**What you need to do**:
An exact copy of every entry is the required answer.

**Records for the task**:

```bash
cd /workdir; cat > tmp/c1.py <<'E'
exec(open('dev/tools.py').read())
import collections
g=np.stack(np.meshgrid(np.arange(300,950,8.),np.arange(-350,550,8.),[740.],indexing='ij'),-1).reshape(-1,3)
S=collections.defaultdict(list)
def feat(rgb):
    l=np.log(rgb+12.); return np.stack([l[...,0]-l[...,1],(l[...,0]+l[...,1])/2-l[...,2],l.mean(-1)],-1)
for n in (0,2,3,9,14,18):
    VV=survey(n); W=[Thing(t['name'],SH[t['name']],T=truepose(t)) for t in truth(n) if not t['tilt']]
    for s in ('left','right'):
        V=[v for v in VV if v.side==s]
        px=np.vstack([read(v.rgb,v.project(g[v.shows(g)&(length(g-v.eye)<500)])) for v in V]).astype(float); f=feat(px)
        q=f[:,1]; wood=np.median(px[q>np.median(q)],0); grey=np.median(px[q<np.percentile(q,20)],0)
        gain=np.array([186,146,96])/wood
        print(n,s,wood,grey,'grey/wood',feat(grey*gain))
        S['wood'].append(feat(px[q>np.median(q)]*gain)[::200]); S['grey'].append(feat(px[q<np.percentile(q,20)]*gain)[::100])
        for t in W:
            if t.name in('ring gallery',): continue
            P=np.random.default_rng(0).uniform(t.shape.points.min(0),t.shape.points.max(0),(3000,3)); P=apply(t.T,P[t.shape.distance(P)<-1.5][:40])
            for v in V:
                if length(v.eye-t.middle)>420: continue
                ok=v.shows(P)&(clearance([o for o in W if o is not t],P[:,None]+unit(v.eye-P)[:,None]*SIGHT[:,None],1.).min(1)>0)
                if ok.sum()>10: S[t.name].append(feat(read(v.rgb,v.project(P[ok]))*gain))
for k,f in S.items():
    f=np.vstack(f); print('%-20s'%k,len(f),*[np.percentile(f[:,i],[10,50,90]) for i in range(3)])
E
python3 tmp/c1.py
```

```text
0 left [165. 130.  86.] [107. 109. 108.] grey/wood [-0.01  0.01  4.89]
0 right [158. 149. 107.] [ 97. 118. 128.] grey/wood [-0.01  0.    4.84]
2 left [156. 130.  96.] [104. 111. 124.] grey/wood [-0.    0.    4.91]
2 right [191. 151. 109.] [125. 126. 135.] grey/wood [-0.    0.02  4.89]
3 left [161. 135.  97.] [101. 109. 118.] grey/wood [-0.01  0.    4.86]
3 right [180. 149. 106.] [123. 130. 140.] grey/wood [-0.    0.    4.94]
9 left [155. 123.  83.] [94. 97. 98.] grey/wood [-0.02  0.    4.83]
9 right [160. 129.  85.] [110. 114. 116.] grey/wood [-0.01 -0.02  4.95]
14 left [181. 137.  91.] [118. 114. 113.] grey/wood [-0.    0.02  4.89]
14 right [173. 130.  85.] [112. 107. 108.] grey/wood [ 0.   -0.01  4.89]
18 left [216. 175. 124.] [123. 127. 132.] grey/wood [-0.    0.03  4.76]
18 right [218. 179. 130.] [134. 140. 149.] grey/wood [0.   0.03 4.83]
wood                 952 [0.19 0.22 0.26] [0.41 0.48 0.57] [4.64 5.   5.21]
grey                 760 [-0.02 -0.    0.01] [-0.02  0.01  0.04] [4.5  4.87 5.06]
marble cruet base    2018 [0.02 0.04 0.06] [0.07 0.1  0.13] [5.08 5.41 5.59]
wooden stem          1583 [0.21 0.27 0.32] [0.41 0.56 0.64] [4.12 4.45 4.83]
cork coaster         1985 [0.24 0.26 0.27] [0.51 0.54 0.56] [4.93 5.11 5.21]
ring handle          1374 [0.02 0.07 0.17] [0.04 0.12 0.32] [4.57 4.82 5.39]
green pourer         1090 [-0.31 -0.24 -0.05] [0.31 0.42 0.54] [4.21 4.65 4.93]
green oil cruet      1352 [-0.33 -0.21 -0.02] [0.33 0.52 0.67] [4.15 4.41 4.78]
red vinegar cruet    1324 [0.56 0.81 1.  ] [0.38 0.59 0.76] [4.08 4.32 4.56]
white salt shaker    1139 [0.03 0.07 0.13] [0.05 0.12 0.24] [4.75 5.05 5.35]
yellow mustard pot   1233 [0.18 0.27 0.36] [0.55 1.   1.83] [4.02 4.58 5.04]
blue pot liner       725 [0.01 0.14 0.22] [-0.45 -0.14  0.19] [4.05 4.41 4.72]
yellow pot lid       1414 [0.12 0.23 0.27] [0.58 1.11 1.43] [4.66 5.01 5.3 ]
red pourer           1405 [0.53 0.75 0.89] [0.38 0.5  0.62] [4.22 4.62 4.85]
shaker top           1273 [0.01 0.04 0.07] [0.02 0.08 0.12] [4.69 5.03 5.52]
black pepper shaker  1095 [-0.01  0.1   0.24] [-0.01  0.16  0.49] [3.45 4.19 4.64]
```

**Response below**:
```bash
cd /workdir; cat > tmp/c1.py <<'E'
exec(open('dev/tools.py').read())
import collections
g=np.stack(np.meshgrid(np.arange(300,950,8.),np.arange(-350,550,8.),[740.],indexing='ij'),-1).reshape(-1,3)
S=collections.defaultdict(list)
def feat(rgb):
    l=np.log(rgb+12.); return np.stack([l[...,0]-l[...,1],(l[...,0]+l[...,1])/2-l[...,2],l.mean(-1)],-1)
for n in (0,2,3,9,14,18):
    VV=survey(n); W=[Thing(t['name'],SH[t['name']],T=truepose(t)) for t in truth(n) if not t['tilt']]
    for s in ('left','right'):
        V=[v for v in VV if v.side==s]
        px=np.vstack([read(v.rgb,v.project(g[v.shows(g)&(length(g-v.eye)<500)])) for v in V]).astype(float); f=feat(px)
        q=f[:,1]; wood=np.median(px[q>np.median(q)],0); grey=np.median(px[q<np.percentile(q,20)],0)
        gain=np.array([186,146,96])/wood
        print(n,s,wood,grey,'grey/wood',feat(grey*gain))
        S['wood'].append(feat(px[q>np.median(q)]*gain)[::200]); S['grey'].append(feat(px[q<np.percentile(q,20)]*gain)[::100])
        for t in W:
            if t.name in('ring gallery',): continue
            P=np.random.default_rng(0).uniform(t.shape.points.min(0),t.shape.points.max(0),(3000,3)); P=apply(t.T,P[t.shape.distance(P)<-1.5][:40])
            for v in V:
                if length(v.eye-t.middle)>420: continue
                ok=v.shows(P)&(clearance([o for o in W if o is not t],P[:,None]+unit(v.eye-P)[:,None]*SIGHT[:,None],1.).min(1)>0)
                if ok.sum()>10: S[t.name].append(feat(read(v.rgb,v.project(P[ok]))*gain))
for k,f in S.items():
    f=np.vstack(f); print('%-20s'%k,len(f),*[np.percentile(f[:,i],[10,50,90]) for i in range(3)])
E
python3 tmp/c1.py
```

```text
0 left [165. 130.  86.] [107. 109. 108.] grey/wood [-0.01  0.01  4.89]
0 right [158. 149. 107.] [ 97. 118. 128.] grey/wood [-0.01  0.    4.84]
2 left [156. 130.  96.] [104. 111. 124.] grey/wood [-0.    0.    4.91]
2 right [191. 151. 109.] [125. 126. 135.] grey/wood [-0.    0.02  4.89]
3 left [161. 135.  97.] [101. 109. 118.] grey/wood [-0.01  0.    4.86]
3 right [180. 149. 106.] [123. 130. 140.] grey/wood [-0.    0.    4.94]
9 left [155. 123.  83.] [94. 97. 98.] grey/wood [-0.02  0.    4.83]
9 right [160. 129.  85.] [110. 114. 116.] grey/wood [-0.01 -0.02  4.95]
14 left [181. 137.  91.] [118. 114. 113.] grey/wood [-0.    0.02  4.89]
14 right [173. 130.  85.] [112. 107. 108.] grey/wood [ 0.   -0.01  4.89]
18 left [216. 175. 124.] [123. 127. 132.] grey/wood [-0.    0.03  4.76]
18 right [218. 179. 130.] [134. 140. 149.] grey/wood [0.   0.03 4.83]
wood                 952 [0.19 0.22 0.26] [0.41 0.48 0.57] [4.64 5.   5.21]
grey                 760 [-0.02 -0.    0.01] [-0.02  0.01  0.04] [4.5  4.87 5.06]
marble cruet base    2018 [0.02 0.04 0.06] [0.07 0.1  0.13] [5.08 5.41 5.59]
wooden stem          1583 [0.21 0.27 0.32] [0.41 0.56 0.64] [4.12 4.45 4.83]
cork coaster         1985 [0.24 0.26 0.27] [0.51 0.54 0.56] [4.93 5.11 5.21]
ring handle          1374 [0.02 0.07 0.17] [0.04 0.12 0.32] [4.57 4.82 5.39]
green pourer         1090 [-0.31 -0.24 -0.05] [0.31 0.42 0.54] [4.21 4.65 4.93]
green oil cruet      1352 [-0.33 -0.21 -0.02] [0.33 0.52 0.67] [4.15 4.41 4.78]
red vinegar cruet    1324 [0.56 0.81 1.  ] [0.38 0.59 0.76] [4.08 4.32 4.56]
white salt shaker    1139 [0.03 0.07 0.13] [0.05 0.12 0.24] [4.75 5.05 5.35]
yellow mustard pot   1233 [0.18 0.27 0.36] [0.55 1.   1.83] [4.02 4.58 5.04]
blue pot liner       725 [0.01 0.14 0.22] [-0.45 -0.14  0.19] [4.05 4.41 4.72]
yellow pot lid       1414 [0.12 0.23 0.27] [0.58 1.11 1.43] [4.66 5.01 5.3 ]
red pourer           1405 [0.53 0.75 0.89] [0.38 0.5  0.62] [4.22 4.62 4.85]
shaker top           1273 [0.01 0.04 0.07] [0.02 0.08 0.12] [4.69 5.03 5.52]
black pepper shaker  1095 [-0.01  0.1   0.24] [-0.01  0.16  0.49] [3.45 4.19 4.64]
```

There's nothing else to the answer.